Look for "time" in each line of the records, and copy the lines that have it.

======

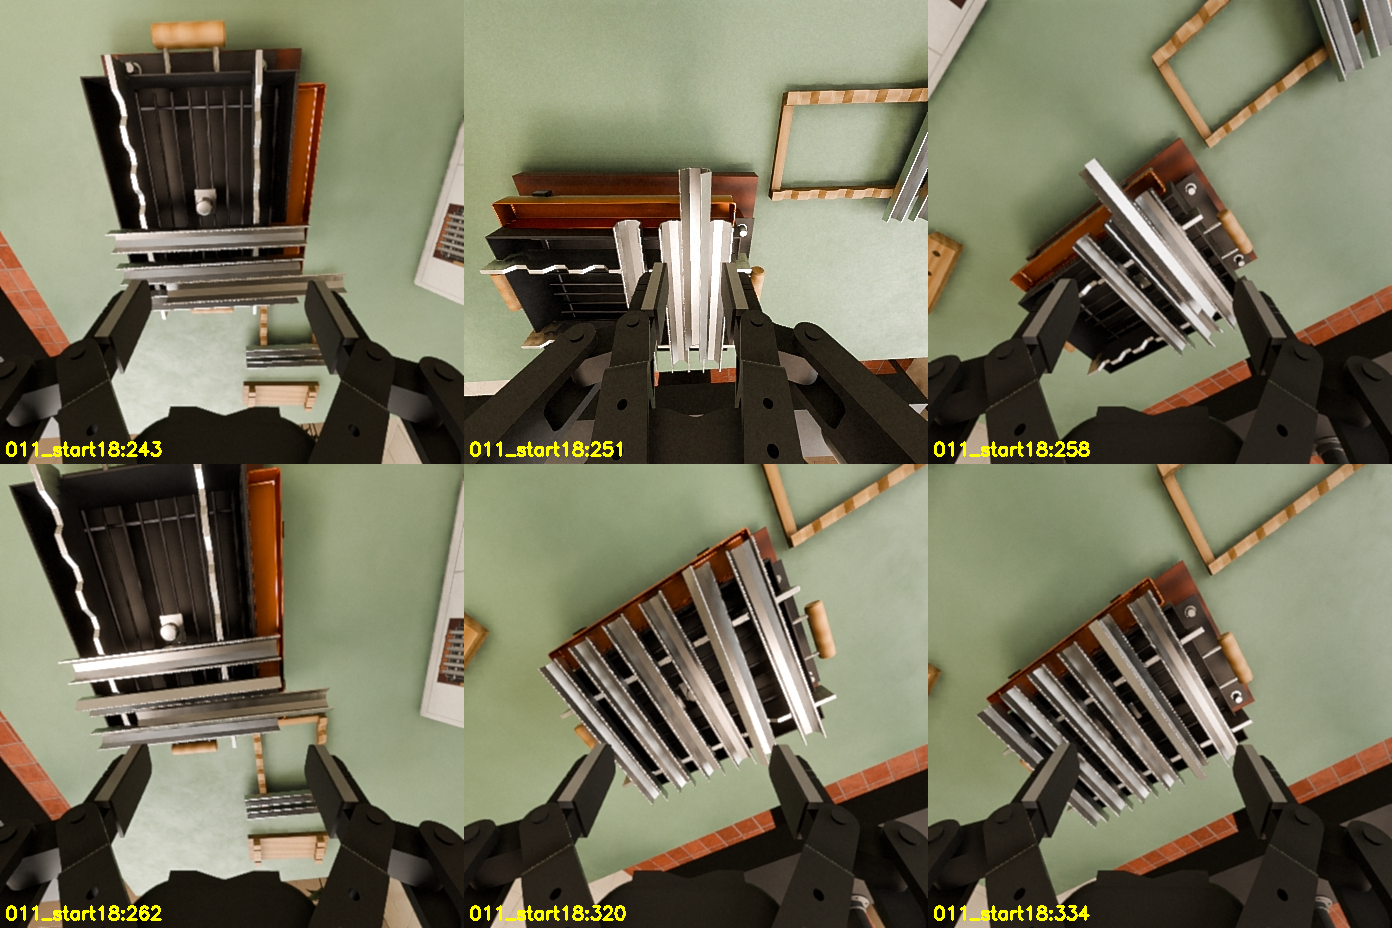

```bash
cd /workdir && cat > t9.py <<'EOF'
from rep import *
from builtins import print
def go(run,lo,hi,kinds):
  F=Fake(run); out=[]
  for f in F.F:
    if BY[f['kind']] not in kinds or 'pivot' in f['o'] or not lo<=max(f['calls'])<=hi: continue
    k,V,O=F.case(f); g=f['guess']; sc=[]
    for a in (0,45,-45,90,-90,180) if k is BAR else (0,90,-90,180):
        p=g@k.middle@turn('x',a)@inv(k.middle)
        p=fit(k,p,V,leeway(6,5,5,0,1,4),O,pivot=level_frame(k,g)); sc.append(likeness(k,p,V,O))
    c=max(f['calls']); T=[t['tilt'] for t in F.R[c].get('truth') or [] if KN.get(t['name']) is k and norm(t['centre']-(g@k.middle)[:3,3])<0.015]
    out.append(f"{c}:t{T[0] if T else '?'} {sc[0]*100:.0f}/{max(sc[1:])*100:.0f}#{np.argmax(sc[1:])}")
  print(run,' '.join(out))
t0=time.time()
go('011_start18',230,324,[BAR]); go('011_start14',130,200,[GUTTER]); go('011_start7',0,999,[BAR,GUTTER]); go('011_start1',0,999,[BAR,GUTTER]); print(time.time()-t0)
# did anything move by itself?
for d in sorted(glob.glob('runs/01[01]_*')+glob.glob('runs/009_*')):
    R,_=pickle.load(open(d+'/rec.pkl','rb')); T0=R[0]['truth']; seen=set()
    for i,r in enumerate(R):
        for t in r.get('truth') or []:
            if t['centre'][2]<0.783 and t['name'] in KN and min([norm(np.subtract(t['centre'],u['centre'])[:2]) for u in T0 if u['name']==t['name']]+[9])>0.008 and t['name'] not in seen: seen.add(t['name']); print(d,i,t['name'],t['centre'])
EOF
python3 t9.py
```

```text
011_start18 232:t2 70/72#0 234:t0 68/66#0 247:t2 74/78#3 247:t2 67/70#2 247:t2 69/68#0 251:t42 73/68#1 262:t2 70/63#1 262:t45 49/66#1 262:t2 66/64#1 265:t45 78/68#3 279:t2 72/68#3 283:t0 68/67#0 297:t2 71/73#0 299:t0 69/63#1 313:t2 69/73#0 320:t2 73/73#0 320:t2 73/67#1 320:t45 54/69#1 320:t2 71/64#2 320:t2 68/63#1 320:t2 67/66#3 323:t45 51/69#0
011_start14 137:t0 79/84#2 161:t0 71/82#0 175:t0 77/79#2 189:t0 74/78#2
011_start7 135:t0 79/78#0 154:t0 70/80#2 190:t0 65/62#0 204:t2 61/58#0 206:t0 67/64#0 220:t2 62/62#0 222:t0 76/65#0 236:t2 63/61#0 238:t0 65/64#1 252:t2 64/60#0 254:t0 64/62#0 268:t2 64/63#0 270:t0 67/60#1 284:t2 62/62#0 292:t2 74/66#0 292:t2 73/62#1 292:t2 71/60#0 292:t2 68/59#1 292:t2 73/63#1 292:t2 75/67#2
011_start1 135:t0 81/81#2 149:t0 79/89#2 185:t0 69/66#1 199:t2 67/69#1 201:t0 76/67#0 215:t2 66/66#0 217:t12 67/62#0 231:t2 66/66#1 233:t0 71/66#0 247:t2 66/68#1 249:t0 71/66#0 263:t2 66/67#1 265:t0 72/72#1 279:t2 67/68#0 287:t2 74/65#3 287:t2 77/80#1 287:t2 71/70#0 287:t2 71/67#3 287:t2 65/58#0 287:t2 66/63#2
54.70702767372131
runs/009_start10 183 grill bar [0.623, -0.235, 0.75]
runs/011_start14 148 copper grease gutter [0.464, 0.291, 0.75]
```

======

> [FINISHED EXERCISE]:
t0=time.time()
go('011_start18',230,324,[BAR]); go('011_start14',130,200,[GUTTER]); go('011_start7',0,999,[BAR,GUTTER]); go('011_start1',0,999,[BAR,GUTTER]); print(time.time()-t0)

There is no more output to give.